Les femmes d'Alep ont deux sortes de youyous, les tragiques "walawil" et les hilariques "zalaghit".
Aujourd'hui, elles s’en servent comme armes contre les djihadistes armés par l'Otan qui partent à l'assaut des quartiers qui entourent la citadelle millénaire, elles s'en servent comme sonnette d’alarme , comme SOS.
Dès qu'une femme aperçoit un barbu de « l’armée syrienne de libération » que les Alépins appellent l'armée qui fuit , elle pousse des youyous tragiques, immédiatement relayée par tous les gosiers de la gent féminine du quartier, des grand- mères aux petites filles.Les portes se referment rapidement sous le nez des assaillants, les enfants se dépêchent de regagner les jupes de leurs mères.

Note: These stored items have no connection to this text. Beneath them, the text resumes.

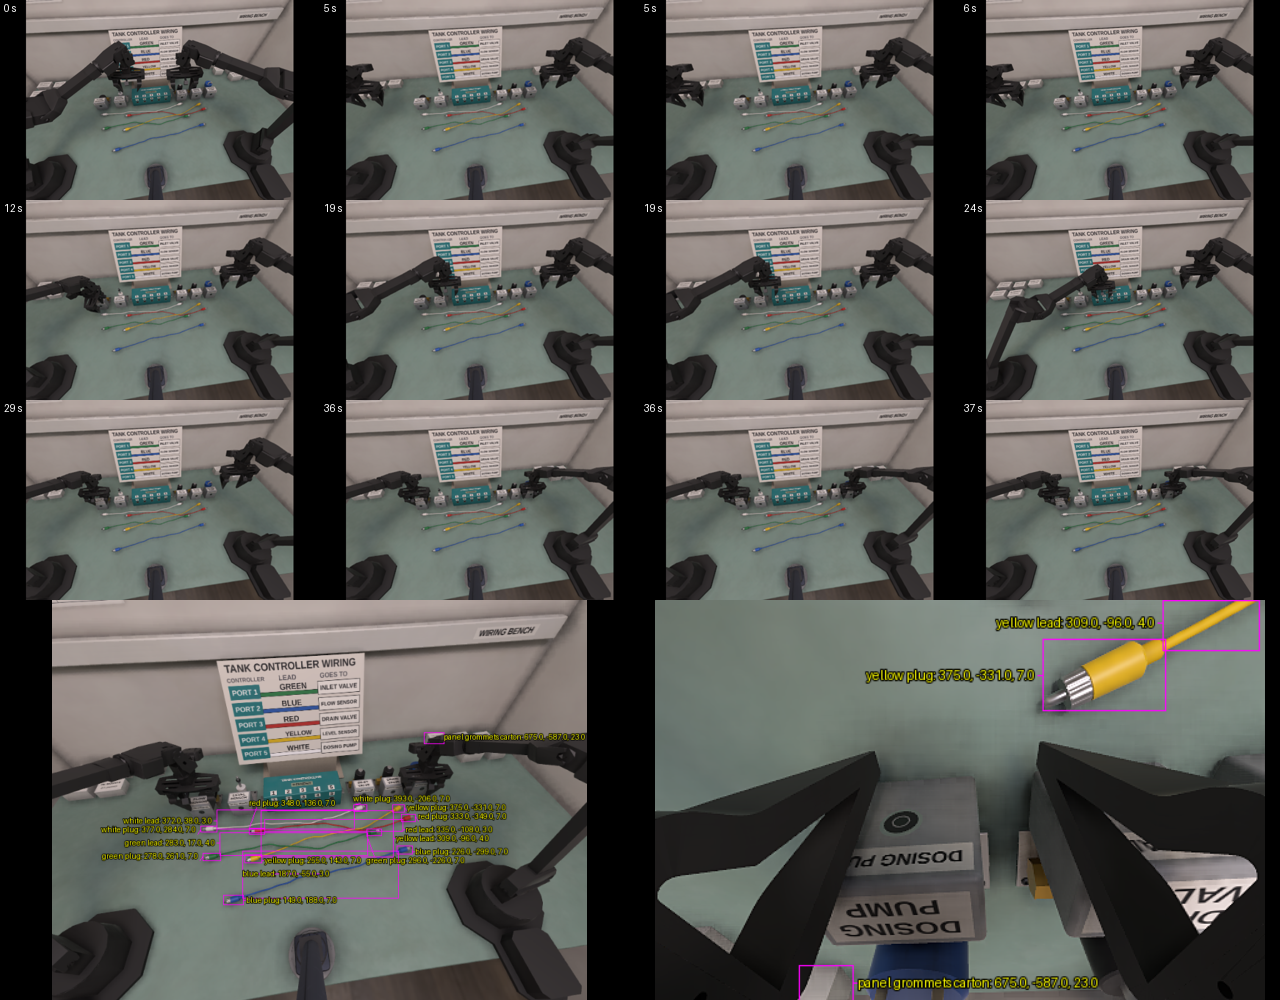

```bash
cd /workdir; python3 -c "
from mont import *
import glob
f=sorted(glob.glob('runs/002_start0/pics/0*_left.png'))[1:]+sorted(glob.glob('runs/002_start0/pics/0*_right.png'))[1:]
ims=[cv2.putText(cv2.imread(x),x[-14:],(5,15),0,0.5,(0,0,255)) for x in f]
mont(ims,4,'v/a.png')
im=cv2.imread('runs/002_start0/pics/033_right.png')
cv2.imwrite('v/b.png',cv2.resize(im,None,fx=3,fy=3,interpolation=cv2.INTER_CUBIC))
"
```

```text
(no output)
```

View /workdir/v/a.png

Des bruits courent qu'il y a eu des viols d'enfants et rapts de jeunes filles dans la pure tradition des caïds… En l’espace de quelques minutes, les ruelles et impasses du quartier retentissent des voix stridentes qui s'ajoutent au bourdonnement sourd et lointain des chasseurs bombardiers et aux explosions de la périphérie.
Différentes unités spéciales y accourent, alertées par les « walawil » des femmes, et les barbus de battre en retraite, poursuivis par les commandos de l'armée loyaliste.
Avant de recourir à ce système d'alerte, les barbus pénétraient dans les maisons, terrorisaient la population et se dépêchaient d'installer sur le toit des immeubles conquis, quelques snipers plantant le drapeau noir de la guerre sainte.
Les Alépines affirment que leurs youyous sont parfois plus efficaces que le sifflement des balles ou au moins autant.
Cette vieille ville classée par l'Unesco patrimoine de l'humanité, avec ses cris de détresse, n'est pas sans rappeler l'atmosphère tragique de Médée, film de Pasolini tourné en partie dans sa citadelle en 1969, dans lequel Maria Calas pour une fois ne chantait pas, mais hurlait un youyou de la nuit des temps.
La vieille ville et sa citadelle se souviennent sans doute de ces « walawil » lors des deux invasions de Mongols qui venaient de l'Est mais cette fois ci les Mongols destructeurs déferlent de l'Ouest avec la bénédiction de l'Occident chrétien.